Il pinça ses lèvres, je savais qu'il analysait mon faciès pour voir si je me moquais de lui ou non. Sa langue passa un rapide instant entre ses lèvres. Il regarda son ouvrage, puis moi.

- Et vous ? fit-il

Je me surpris à hôcher timidement la tête. Je regardai ailleurs, embarrassée. Je ne me reconnaissais plus dans ces sentiments. J'entendis un léger rire de sa part, un rire plutôt amusé, et non moqueur. Doucement, je souriai. C'était une bien curieuse relation que nous avions, si on pouvait appeler cela comme ça. Il faut dire que c'était un personnage assez étrange, et bien difficile à cerner.

- Pourquoi vous intéressez-vous à ça ? dit-il soudainement

Je réfléchis un instant.

- Parce que ça me rend plus humaine, je suppose. répondis-je d'un air presque triste

Le téléphone de docteur Park se mit à sonner. Cela nous sortit de notre calme. Il semblait être énervé d'être dérangé. Je devais moi aussi faire face à une frustration inconnue de ne pas pouvoir échanger plus avec lui.

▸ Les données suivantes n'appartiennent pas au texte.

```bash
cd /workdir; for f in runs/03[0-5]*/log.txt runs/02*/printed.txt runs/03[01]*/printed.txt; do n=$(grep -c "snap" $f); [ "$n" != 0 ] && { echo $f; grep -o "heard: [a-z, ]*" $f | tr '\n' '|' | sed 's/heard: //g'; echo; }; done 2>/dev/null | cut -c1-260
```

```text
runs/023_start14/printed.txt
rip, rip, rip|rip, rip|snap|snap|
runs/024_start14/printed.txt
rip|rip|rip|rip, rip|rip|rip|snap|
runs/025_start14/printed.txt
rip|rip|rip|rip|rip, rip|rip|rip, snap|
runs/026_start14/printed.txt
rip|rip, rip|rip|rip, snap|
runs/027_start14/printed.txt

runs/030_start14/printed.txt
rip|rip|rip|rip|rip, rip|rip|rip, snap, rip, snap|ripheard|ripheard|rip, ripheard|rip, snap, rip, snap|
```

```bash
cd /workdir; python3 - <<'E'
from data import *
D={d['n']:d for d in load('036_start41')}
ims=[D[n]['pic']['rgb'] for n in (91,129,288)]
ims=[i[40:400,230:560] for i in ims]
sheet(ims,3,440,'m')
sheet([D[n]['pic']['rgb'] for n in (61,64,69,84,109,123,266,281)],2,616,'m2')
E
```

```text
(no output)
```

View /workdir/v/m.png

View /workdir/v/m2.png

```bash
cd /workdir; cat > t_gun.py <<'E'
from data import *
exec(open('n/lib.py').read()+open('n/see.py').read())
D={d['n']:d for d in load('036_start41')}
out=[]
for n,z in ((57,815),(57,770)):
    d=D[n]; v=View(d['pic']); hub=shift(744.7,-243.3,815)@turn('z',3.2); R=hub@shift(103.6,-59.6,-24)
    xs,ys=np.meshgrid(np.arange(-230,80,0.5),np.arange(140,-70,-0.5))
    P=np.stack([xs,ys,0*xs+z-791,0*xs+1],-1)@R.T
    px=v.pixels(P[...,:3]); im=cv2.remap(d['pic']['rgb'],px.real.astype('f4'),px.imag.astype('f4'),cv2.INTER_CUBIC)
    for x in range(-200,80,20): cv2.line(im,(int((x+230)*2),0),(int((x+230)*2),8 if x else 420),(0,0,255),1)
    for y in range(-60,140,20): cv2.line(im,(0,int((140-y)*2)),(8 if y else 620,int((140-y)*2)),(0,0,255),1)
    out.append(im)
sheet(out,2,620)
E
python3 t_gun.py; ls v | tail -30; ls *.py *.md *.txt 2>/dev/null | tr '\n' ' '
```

- J'arrive. dit-il à l'interlocuteur

Il se retourna ensuite vers moi. Il avança doucement, en me fixant. Je restai immobile, le toisant. Je sursautai, quand je sentis sa main prendre la mienne. Je regardai la sienne, et je le vis poser son livre dans ma paume. Je le regardais à nouveau, il souriait, c'ètait la première fois que je le voyais sourire. Peu importe si il était réel ou faux.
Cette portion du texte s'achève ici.